A selective multi-emission chemiluminescence system using hollow Eu3+/Gd2O3@SiO2 spheres modified by naphthalene derived molecules for the quantification of Cr6+ ions

Abstract

We developed a multi-emission fluorescence sensor based on hybridizing two different fluorescent centers, which provides a built-in correction to remove environmental effects. Eu³⁺ doped Gd₂O₃ nanoparticles were embedded in the silica hollow spheres while the fluorophore naphthalene derived molecules were covalently linked to the surface of silica to form multi-emission fluorescence sensors (Eu³⁺/Gd₂O₃@HSiO₂/NCO). With a detection limit of 3.8 nM, the nanosensor offers an effective platform for reliable Cr⁶⁺ detection.
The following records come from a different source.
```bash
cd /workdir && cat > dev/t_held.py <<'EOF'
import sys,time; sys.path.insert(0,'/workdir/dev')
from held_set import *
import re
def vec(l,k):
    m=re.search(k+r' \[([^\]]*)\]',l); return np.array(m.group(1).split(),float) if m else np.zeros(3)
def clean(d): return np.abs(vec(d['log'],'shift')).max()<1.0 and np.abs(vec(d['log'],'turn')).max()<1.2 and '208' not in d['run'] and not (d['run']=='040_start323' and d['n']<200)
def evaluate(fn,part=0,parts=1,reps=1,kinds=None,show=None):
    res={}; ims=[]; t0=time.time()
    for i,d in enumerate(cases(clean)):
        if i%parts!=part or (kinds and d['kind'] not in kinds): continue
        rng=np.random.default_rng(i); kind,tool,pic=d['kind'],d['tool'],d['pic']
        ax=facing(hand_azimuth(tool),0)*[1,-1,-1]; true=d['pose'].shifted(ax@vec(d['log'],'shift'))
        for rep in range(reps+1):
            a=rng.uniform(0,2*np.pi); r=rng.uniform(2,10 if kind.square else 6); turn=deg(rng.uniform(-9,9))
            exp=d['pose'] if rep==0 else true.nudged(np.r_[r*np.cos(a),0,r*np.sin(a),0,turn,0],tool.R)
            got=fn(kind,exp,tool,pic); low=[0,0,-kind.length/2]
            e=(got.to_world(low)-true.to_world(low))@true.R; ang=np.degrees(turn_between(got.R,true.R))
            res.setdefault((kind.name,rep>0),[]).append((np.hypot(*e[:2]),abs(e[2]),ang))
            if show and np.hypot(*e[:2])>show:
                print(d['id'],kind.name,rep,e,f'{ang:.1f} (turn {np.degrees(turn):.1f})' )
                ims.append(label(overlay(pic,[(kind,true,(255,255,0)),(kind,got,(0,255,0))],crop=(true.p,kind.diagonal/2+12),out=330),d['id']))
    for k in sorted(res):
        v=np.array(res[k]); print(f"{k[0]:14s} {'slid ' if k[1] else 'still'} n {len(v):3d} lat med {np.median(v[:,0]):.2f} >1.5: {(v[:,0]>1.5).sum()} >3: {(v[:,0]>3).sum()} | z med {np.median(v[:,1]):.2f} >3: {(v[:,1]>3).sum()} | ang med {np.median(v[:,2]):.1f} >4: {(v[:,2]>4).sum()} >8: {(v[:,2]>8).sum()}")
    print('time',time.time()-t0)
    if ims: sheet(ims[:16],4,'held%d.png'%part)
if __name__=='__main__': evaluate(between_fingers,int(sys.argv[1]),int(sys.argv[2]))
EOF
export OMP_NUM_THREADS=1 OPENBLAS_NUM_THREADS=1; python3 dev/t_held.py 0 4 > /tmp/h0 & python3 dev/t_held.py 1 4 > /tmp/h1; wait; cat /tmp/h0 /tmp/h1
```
The obtained accuracy is considerably lower than the maximum level of Cr⁶⁺ in drinking water permitted by the U.S. Environmental Protection Agency (EPA). The prepared Eu³⁺/Gd₂O₃@HSiO₂/NCO inherited simultaneously the excellent luminescence performance of Eu³⁺/Gd₂O₃ and the fluorophore group and exhibited interesting structural and fluorescence stability in aqueous solution. A higher enhancement of fluorescence emission stemming from an intrinsic structure of Eu³⁺/Gd₂O₃ nanoparticles was observed by adding Cr⁶⁺ ions as opposed to naphthalene molecules. There was a good linear relationship between the sum of fluorescence intensity changes (ΔI₃₃₀ + ΔI₆₁₀) and the Cr⁶⁺ concentration in the range of 0.1–1.0 ppm. The nanosensor fabricated by this method showed good reversibility, enabling the rapid detection of Cr⁶⁺ in real water samples. As a result of this groundbreaking study, we are able to develop an idea for building a multifunctional fluorescent probe, with potential applications in biotechnology, food analysis, and environmental analysis.